Additional data published in the period since performing our survey reflects the continued evolution of this field as well as the increasing complexity facing clinicians.

The robust, mature survival data from the PRODIGE 23 trial may increase uptake of this induction chemotherapy approach, which the most recent NCCN guidelines recommend for > T3 tumours, any N + or locally unresectable disease [11]. However, the transitory decrement in quality of life by the addition of triplet chemotherapy must be considered [29]. In addition, it must be acknowledged that this regimen may be unfeasible in an older, frailer, real-world population, a cohort that has not been well represented in TNT studies to date [30].

Meanwhile, the PROSPECT trial, also presented at ASCO 2023, made the case for omitting radiation in lower-risk rectal tumours [31]. This randomized phase III trial compared standard neoadjuvant LCCRT vs neoadjuvant FOLFOX with omission of radiotherapy provided the tumour had regressed by at least 20%. Patients with T2N + , T3N − or T3N + tumours were recruited whilst those with more advanced diseases were excluded (distal, T4 tumours, threatened radial margins or > 4 lymph nodes).
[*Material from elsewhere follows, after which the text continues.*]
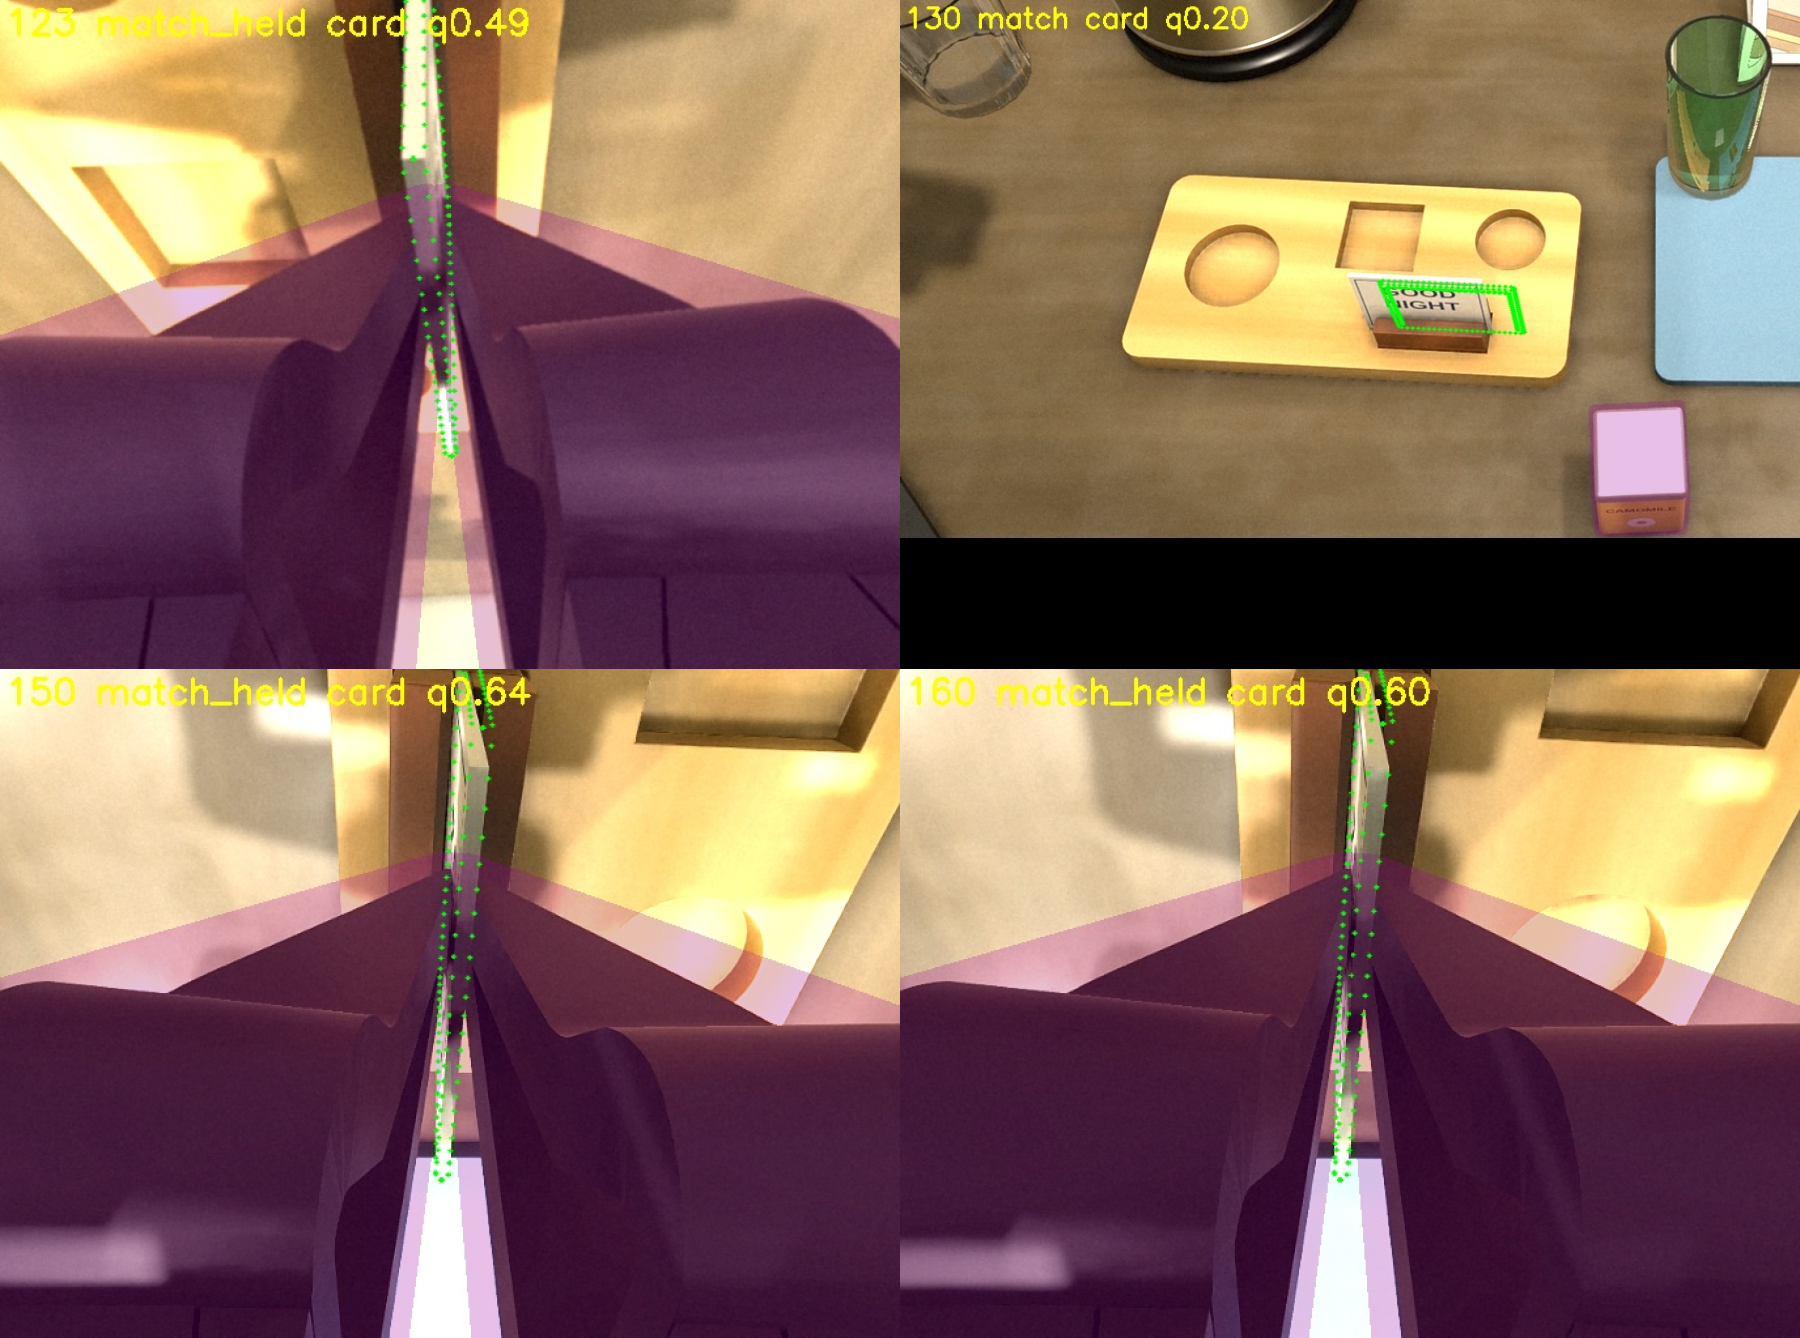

Similar rates of local recurrence, DFS and OS were reported, but importantly, radiation was omitted in over 90% of cases with neoadjuvant FOLFOX. This de-escalation approach might provide an alternative option in lower-risk patients keen to avoid radiotherapy.

Finally, neoadjuvant immunotherapy for patients with deficient mismatch repair protein (dMMR) colorectal cancer has gained further traction with data from a number of trials showing high response rates [28, 29]. In light of this new data and considering chemotherapy may be less effective in this molecular subgroup of tumours, NCCN has adopted immunotherapy as the preferred approach for dMMR/MSI-H rectal cancer with the option of non-operative management for those achieving a complete clinical response.

Conclusion

This survey illustrated the general acceptance of TNT by rectal cancer specialists as a valuable treatment strategy for higher-risk category LARC. Most physicians agreed that early-stage tumours could be managed with surgery alone. Intermediate-risk cancer was deemed to require neoadjuvant therapy but provided the most heterogeneity regarding the optimal strategy. Most respondents preferred TNT for bad-risk cancer with almost complete unanimity for advanced-risk disease. There was a general preference for a consolidation TNT regimen in which neoadjuvant LCCRT is followed by systemic chemotherapy preoperatively. This approach may be favoured to facilitate a watch-and-wait, non-operative approach, which has gained increasing popularity amongst clinicians and patients alike. Finally, recent data demonstrating a survival advantage for induction FOLFIRINOX, the safe omission of radiotherapy for lower-risk cancers and immunotherapy for dMMR tumours highlight the need for an individualized treatment approach. It remains best practice to formulate a nuanced, bespoke treatment plan, incorporating selective use of TNT as discussed by a multidisciplinary team and in keeping with the patient’s goals of care.